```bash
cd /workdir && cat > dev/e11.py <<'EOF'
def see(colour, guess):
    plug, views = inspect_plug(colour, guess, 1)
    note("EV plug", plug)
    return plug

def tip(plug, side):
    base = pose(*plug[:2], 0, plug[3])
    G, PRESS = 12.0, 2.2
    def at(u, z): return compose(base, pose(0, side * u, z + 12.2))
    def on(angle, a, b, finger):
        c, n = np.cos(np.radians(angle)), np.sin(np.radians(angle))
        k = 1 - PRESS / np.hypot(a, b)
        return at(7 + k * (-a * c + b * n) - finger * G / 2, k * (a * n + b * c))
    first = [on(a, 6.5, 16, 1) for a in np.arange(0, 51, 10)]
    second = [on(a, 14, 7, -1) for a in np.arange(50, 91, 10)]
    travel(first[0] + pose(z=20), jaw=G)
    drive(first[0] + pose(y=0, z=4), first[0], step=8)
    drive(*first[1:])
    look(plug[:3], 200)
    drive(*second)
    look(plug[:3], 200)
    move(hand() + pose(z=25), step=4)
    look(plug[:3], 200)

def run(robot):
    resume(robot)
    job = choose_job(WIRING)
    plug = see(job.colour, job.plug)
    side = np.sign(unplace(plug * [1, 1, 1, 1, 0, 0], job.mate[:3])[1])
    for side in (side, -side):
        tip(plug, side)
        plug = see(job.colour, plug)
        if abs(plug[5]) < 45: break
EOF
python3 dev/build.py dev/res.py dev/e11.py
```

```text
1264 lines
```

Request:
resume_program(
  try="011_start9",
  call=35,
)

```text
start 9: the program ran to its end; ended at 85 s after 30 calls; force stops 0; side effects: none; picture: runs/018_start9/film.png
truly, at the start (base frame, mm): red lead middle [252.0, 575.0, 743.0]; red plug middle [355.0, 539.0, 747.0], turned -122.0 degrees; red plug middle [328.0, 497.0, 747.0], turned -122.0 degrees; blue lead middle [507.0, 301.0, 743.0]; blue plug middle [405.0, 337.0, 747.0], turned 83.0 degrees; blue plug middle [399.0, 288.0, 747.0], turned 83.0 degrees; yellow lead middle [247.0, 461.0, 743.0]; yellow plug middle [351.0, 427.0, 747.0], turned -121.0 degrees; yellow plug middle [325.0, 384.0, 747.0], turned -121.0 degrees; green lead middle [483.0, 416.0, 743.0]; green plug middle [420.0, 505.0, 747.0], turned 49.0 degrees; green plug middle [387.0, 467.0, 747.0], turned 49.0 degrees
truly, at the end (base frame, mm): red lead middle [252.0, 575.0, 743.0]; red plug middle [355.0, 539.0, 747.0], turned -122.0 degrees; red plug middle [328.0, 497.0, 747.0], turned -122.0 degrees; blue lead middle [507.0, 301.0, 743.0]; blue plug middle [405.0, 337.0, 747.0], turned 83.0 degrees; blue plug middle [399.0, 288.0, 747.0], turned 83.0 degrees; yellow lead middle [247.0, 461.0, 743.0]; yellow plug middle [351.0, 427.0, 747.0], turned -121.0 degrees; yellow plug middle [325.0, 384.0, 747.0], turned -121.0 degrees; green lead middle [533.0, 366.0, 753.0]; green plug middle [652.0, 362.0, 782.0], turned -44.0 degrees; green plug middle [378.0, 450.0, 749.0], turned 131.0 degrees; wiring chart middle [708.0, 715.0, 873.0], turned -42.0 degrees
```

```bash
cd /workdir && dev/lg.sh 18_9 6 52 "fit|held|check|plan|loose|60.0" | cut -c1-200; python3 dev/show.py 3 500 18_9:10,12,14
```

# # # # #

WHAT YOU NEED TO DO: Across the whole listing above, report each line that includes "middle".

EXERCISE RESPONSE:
truly, at the start (base frame, mm): red lead middle [252.0, 575.0, 743.0]; red plug middle [355.0, 539.0, 747.0], turned -122.0 degrees; red plug middle [328.0, 497.0, 747.0], turned -122.0 degrees; blue lead middle [507.0, 301.0, 743.0]; blue plug middle [405.0, 337.0, 747.0], turned 83.0 degrees; blue plug middle [399.0, 288.0, 747.0], turned 83.0 degrees; yellow lead middle [247.0, 461.0, 743.0]; yellow plug middle [351.0, 427.0, 747.0], turned -121.0 degrees; yellow plug middle [325.0, 384.0, 747.0], turned -121.0 degrees; green lead middle [483.0, 416.0, 743.0]; green plug middle [420.0, 505.0, 747.0], turned 49.0 degrees; green plug middle [387.0, 467.0, 747.0], turned 49.0 degrees
truly, at the end (base frame, mm): red lead middle [252.0, 575.0, 743.0]; red plug middle [355.0, 539.0, 747.0], turned -122.0 degrees; red plug middle [328.0, 497.0, 747.0], turned -122.0 degrees; blue lead middle [507.0, 301.0, 743.0]; blue plug middle [405.0, 337.0, 747.0], turned 83.0 degrees; blue plug middle [399.0, 288.0, 747.0], turned 83.0 degrees; yellow lead middle [247.0, 461.0, 743.0]; yellow plug middle [351.0, 427.0, 747.0], turned -121.0 degrees; yellow plug middle [325.0, 384.0, 747.0], turned -121.0 degrees; green lead middle [533.0, 366.0, 753.0]; green plug middle [652.0, 362.0, 782.0], turned -44.0 degrees; green plug middle [378.0, 450.0, 749.0], turned 131.0 degrees; wiring chart middle [708.0, 715.0, 873.0], turned -42.0 degrees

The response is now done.